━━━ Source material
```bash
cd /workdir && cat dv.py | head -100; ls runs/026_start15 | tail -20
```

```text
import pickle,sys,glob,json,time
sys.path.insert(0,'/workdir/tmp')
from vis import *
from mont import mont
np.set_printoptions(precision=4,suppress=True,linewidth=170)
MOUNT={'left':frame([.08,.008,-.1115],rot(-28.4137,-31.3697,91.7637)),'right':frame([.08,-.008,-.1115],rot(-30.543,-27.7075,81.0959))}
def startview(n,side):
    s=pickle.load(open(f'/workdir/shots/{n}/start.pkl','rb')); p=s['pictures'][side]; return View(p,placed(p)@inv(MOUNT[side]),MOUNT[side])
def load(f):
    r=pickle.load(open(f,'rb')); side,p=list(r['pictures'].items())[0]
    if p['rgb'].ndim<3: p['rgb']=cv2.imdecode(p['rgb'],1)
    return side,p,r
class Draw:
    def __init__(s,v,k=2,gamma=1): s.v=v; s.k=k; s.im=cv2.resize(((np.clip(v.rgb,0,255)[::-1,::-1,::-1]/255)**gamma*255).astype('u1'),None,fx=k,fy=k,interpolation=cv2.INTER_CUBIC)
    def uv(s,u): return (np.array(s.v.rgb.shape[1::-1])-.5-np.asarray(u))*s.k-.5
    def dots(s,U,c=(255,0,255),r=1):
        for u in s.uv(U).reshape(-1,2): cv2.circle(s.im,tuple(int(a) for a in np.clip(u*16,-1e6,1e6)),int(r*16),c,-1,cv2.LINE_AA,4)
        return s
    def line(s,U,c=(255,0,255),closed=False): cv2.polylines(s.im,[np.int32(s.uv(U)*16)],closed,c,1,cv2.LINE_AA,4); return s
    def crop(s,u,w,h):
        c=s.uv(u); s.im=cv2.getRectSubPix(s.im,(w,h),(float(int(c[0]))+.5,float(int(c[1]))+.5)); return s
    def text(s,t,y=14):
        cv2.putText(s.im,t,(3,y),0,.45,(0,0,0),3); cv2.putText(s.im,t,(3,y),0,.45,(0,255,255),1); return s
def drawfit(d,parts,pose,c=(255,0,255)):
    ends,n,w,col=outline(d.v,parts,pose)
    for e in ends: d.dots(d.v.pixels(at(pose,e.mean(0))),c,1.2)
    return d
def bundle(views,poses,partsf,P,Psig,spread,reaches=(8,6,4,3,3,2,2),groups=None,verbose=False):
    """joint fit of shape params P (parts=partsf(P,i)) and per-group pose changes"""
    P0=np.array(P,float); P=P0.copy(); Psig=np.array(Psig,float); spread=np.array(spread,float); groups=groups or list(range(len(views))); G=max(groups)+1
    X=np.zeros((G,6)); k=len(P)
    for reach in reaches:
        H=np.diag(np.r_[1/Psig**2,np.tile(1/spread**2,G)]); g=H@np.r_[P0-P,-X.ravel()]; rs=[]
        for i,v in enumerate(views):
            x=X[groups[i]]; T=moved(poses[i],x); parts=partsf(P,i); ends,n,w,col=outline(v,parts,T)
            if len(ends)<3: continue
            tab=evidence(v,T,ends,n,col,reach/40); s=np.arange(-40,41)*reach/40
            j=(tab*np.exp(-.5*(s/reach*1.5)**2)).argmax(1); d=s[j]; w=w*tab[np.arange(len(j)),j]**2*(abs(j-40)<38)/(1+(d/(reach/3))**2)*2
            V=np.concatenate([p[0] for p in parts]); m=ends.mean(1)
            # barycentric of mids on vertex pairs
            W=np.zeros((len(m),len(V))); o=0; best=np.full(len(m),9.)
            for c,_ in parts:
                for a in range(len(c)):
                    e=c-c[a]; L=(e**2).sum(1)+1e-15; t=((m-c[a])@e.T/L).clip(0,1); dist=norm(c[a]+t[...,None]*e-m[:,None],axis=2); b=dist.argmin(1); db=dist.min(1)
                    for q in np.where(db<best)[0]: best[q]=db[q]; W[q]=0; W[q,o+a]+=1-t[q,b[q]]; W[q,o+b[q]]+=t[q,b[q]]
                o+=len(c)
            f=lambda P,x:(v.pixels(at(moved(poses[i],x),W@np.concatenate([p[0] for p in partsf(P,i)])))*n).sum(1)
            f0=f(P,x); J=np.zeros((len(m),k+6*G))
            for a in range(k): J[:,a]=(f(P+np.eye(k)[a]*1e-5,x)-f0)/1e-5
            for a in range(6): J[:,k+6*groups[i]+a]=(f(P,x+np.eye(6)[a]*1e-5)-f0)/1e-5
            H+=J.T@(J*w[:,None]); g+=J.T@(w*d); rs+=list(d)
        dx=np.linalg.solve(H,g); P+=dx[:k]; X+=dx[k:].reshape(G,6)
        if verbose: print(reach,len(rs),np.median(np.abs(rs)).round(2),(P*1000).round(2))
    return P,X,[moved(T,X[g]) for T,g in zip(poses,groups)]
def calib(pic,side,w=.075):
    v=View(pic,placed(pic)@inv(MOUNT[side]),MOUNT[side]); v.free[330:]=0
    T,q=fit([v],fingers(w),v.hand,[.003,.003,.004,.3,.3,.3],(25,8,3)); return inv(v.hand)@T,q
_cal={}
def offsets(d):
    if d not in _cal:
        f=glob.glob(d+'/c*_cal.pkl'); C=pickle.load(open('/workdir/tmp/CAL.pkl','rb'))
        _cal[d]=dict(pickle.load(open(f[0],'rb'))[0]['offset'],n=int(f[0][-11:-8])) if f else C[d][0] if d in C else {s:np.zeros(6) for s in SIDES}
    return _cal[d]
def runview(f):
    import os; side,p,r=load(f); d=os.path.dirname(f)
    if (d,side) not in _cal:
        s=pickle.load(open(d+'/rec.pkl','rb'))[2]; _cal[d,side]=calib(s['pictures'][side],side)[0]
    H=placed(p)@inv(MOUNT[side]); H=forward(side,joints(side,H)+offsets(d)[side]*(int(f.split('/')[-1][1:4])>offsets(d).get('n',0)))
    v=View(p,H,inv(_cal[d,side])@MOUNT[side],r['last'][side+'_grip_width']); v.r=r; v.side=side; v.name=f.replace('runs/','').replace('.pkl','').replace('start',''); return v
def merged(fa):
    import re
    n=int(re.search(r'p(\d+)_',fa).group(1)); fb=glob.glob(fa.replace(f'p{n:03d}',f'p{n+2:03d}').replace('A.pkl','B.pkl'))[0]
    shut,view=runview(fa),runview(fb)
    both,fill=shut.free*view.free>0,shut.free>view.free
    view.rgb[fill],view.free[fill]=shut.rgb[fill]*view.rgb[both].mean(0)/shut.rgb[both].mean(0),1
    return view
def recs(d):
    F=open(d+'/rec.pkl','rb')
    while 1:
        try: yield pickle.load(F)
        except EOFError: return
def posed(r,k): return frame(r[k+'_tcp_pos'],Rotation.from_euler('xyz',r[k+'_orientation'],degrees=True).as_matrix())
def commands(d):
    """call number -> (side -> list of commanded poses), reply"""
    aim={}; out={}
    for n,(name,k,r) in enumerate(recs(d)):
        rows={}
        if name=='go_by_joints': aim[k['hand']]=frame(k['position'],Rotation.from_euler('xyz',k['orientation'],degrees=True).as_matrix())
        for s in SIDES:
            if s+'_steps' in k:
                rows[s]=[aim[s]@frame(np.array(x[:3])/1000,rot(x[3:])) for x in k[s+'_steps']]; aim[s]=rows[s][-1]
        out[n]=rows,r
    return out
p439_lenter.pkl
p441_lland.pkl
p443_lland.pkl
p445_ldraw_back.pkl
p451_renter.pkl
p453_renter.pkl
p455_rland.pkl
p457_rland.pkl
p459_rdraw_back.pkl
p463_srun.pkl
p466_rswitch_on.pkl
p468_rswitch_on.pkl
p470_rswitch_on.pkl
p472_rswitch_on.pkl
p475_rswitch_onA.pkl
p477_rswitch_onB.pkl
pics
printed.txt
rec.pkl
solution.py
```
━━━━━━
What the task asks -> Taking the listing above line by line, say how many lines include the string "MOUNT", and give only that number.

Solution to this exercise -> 5